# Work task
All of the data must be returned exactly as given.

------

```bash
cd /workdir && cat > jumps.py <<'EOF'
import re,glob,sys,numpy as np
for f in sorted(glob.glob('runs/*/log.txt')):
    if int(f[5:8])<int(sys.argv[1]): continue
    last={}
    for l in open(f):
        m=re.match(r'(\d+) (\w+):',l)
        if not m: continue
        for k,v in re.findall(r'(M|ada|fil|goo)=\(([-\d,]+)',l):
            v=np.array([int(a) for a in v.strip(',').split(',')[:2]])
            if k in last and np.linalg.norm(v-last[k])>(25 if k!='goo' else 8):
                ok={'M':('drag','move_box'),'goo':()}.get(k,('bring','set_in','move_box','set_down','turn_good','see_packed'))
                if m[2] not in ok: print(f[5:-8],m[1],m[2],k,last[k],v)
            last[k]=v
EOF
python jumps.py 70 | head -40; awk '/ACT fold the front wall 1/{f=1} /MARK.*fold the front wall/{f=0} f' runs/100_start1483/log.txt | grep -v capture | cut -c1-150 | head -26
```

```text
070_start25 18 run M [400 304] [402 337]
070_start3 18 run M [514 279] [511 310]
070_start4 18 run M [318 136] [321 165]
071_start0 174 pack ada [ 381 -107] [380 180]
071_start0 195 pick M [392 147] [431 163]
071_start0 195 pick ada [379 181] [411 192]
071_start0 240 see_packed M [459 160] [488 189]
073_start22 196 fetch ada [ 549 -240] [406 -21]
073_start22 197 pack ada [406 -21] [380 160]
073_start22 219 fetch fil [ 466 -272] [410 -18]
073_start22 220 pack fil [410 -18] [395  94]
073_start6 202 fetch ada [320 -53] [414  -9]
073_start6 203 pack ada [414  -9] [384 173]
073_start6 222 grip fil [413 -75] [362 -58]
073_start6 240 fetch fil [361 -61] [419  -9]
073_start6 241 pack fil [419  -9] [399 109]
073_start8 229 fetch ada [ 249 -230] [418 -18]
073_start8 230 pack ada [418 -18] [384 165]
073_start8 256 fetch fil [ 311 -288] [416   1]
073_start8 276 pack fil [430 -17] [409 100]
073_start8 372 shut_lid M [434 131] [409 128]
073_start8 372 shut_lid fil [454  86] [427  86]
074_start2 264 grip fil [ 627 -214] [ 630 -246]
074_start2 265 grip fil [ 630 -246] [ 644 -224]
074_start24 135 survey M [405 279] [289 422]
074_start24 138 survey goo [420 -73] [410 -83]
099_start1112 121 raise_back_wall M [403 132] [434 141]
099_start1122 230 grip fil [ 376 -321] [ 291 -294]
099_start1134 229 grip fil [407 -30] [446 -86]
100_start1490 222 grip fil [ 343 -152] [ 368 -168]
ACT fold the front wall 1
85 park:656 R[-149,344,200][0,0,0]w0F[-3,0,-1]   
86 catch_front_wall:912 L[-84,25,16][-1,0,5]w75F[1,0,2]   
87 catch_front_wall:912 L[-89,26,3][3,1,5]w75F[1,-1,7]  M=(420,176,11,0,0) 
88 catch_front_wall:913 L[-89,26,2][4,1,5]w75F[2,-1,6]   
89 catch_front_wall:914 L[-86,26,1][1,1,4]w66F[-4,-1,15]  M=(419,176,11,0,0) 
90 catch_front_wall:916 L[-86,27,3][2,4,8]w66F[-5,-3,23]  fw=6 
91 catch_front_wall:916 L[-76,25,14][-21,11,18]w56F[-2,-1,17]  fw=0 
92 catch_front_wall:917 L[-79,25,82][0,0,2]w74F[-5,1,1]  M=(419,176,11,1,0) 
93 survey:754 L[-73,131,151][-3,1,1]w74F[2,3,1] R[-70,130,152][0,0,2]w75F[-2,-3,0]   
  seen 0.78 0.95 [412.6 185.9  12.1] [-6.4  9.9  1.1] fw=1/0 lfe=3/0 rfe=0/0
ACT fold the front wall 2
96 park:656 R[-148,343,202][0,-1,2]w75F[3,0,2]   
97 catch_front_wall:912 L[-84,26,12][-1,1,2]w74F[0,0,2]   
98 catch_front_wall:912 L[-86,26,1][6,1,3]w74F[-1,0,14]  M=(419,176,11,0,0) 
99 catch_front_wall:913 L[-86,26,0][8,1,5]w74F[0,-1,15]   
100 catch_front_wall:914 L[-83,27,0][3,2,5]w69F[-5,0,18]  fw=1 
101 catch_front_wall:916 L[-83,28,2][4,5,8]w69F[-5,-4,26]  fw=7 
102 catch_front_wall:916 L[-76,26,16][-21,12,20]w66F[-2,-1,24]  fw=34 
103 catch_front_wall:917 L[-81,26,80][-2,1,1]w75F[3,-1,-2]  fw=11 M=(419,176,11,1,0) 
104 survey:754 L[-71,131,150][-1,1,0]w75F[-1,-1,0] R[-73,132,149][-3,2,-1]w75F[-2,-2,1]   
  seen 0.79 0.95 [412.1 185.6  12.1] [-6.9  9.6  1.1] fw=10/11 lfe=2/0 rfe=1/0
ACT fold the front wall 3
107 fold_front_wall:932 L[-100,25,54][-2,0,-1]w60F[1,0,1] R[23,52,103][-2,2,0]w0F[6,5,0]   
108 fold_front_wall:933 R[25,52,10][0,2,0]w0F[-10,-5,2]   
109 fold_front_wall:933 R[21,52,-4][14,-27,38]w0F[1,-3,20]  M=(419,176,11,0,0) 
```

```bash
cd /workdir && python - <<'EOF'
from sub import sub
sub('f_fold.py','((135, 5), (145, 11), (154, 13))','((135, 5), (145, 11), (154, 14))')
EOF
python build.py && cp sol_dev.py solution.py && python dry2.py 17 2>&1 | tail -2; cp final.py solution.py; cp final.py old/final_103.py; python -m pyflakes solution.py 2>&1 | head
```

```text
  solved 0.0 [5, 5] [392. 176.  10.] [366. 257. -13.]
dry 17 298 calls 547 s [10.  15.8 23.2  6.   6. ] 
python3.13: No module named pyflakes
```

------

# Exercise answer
```bash
cd /workdir && cat > jumps.py <<'EOF'
import re,glob,sys,numpy as np
for f in sorted(glob.glob('runs/*/log.txt')):
    if int(f[5:8])<int(sys.argv[1]): continue
    last={}
    for l in open(f):
        m=re.match(r'(\d+) (\w+):',l)
        if not m: continue
        for k,v in re.findall(r'(M|ada|fil|goo)=\(([-\d,]+)',l):
            v=np.array([int(a) for a in v.strip(',').split(',')[:2]])
            if k in last and np.linalg.norm(v-last[k])>(25 if k!='goo' else 8):
                ok={'M':('drag','move_box'),'goo':()}.get(k,('bring','set_in','move_box','set_down','turn_good','see_packed'))
                if m[2] not in ok: print(f[5:-8],m[1],m[2],k,last[k],v)
            last[k]=v
EOF
python jumps.py 70 | head -40; awk '/ACT fold the front wall 1/{f=1} /MARK.*fold the front wall/{f=0} f' runs/100_start1483/log.txt | grep -v capture | cut -c1-150 | head -26
```

```text
070_start25 18 run M [400 304] [402 337]
070_start3 18 run M [514 279] [511 310]
070_start4 18 run M [318 136] [321 165]
071_start0 174 pack ada [ 381 -107] [380 180]
071_start0 195 pick M [392 147] [431 163]
071_start0 195 pick ada [379 181] [411 192]
071_start0 240 see_packed M [459 160] [488 189]
073_start22 196 fetch ada [ 549 -240] [406 -21]
073_start22 197 pack ada [406 -21] [380 160]
073_start22 219 fetch fil [ 466 -272] [410 -18]
073_start22 220 pack fil [410 -18] [395  94]
073_start6 202 fetch ada [320 -53] [414  -9]
073_start6 203 pack ada [414  -9] [384 173]
073_start6 222 grip fil [413 -75] [362 -58]
073_start6 240 fetch fil [361 -61] [419  -9]
073_start6 241 pack fil [419  -9] [399 109]
073_start8 229 fetch ada [ 249 -230] [418 -18]
073_start8 230 pack ada [418 -18] [384 165]
073_start8 256 fetch fil [ 311 -288] [416   1]
073_start8 276 pack fil [430 -17] [409 100]
073_start8 372 shut_lid M [434 131] [409 128]
073_start8 372 shut_lid fil [454  86] [427  86]
074_start2 264 grip fil [ 627 -214] [ 630 -246]
074_start2 265 grip fil [ 630 -246] [ 644 -224]
074_start24 135 survey M [405 279] [289 422]
074_start24 138 survey goo [420 -73] [410 -83]
099_start1112 121 raise_back_wall M [403 132] [434 141]
099_start1122 230 grip fil [ 376 -321] [ 291 -294]
099_start1134 229 grip fil [407 -30] [446 -86]
100_start1490 222 grip fil [ 343 -152] [ 368 -168]
ACT fold the front wall 1
85 park:656 R[-149,344,200][0,0,0]w0F[-3,0,-1]   
86 catch_front_wall:912 L[-84,25,16][-1,0,5]w75F[1,0,2]   
87 catch_front_wall:912 L[-89,26,3][3,1,5]w75F[1,-1,7]  M=(420,176,11,0,0) 
88 catch_front_wall:913 L[-89,26,2][4,1,5]w75F[2,-1,6]   
89 catch_front_wall:914 L[-86,26,1][1,1,4]w66F[-4,-1,15]  M=(419,176,11,0,0) 
90 catch_front_wall:916 L[-86,27,3][2,4,8]w66F[-5,-3,23]  fw=6 
91 catch_front_wall:916 L[-76,25,14][-21,11,18]w56F[-2,-1,17]  fw=0 
92 catch_front_wall:917 L[-79,25,82][0,0,2]w74F[-5,1,1]  M=(419,176,11,1,0) 
93 survey:754 L[-73,131,151][-3,1,1]w74F[2,3,1] R[-70,130,152][0,0,2]w75F[-2,-3,0]   
  seen 0.78 0.95 [412.6 185.9  12.1] [-6.4  9.9  1.1] fw=1/0 lfe=3/0 rfe=0/0
ACT fold the front wall 2
96 park:656 R[-148,343,202][0,-1,2]w75F[3,0,2]   
97 catch_front_wall:912 L[-84,26,12][-1,1,2]w74F[0,0,2]   
98 catch_front_wall:912 L[-86,26,1][6,1,3]w74F[-1,0,14]  M=(419,176,11,0,0) 
99 catch_front_wall:913 L[-86,26,0][8,1,5]w74F[0,-1,15]   
100 catch_front_wall:914 L[-83,27,0][3,2,5]w69F[-5,0,18]  fw=1 
101 catch_front_wall:916 L[-83,28,2][4,5,8]w69F[-5,-4,26]  fw=7 
102 catch_front_wall:916 L[-76,26,16][-21,12,20]w66F[-2,-1,24]  fw=34 
103 catch_front_wall:917 L[-81,26,80][-2,1,1]w75F[3,-1,-2]  fw=11 M=(419,176,11,1,0) 
104 survey:754 L[-71,131,150][-1,1,0]w75F[-1,-1,0] R[-73,132,149][-3,2,-1]w75F[-2,-2,1]   
  seen 0.79 0.95 [412.1 185.6  12.1] [-6.9  9.6  1.1] fw=10/11 lfe=2/0 rfe=1/0
ACT fold the front wall 3
107 fold_front_wall:932 L[-100,25,54][-2,0,-1]w60F[1,0,1] R[23,52,103][-2,2,0]w0F[6,5,0]   
108 fold_front_wall:933 R[25,52,10][0,2,0]w0F[-10,-5,2]   
109 fold_front_wall:933 R[21,52,-4][14,-27,38]w0F[1,-3,20]  M=(419,176,11,0,0) 
```

```bash
cd /workdir && python - <<'EOF'
from sub import sub
sub('f_fold.py','((135, 5), (145, 11), (154, 13))','((135, 5), (145, 11), (154, 14))')
EOF
python build.py && cp sol_dev.py solution.py && python dry2.py 17 2>&1 | tail -2; cp final.py solution.py; cp final.py old/final_103.py; python -m pyflakes solution.py 2>&1 | head
```

```text
  solved 0.0 [5, 5] [392. 176.  10.] [366. 257. -13.]
dry 17 298 calls 547 s [10.  15.8 23.2  6.   6. ] 
python3.13: No module named pyflakes
```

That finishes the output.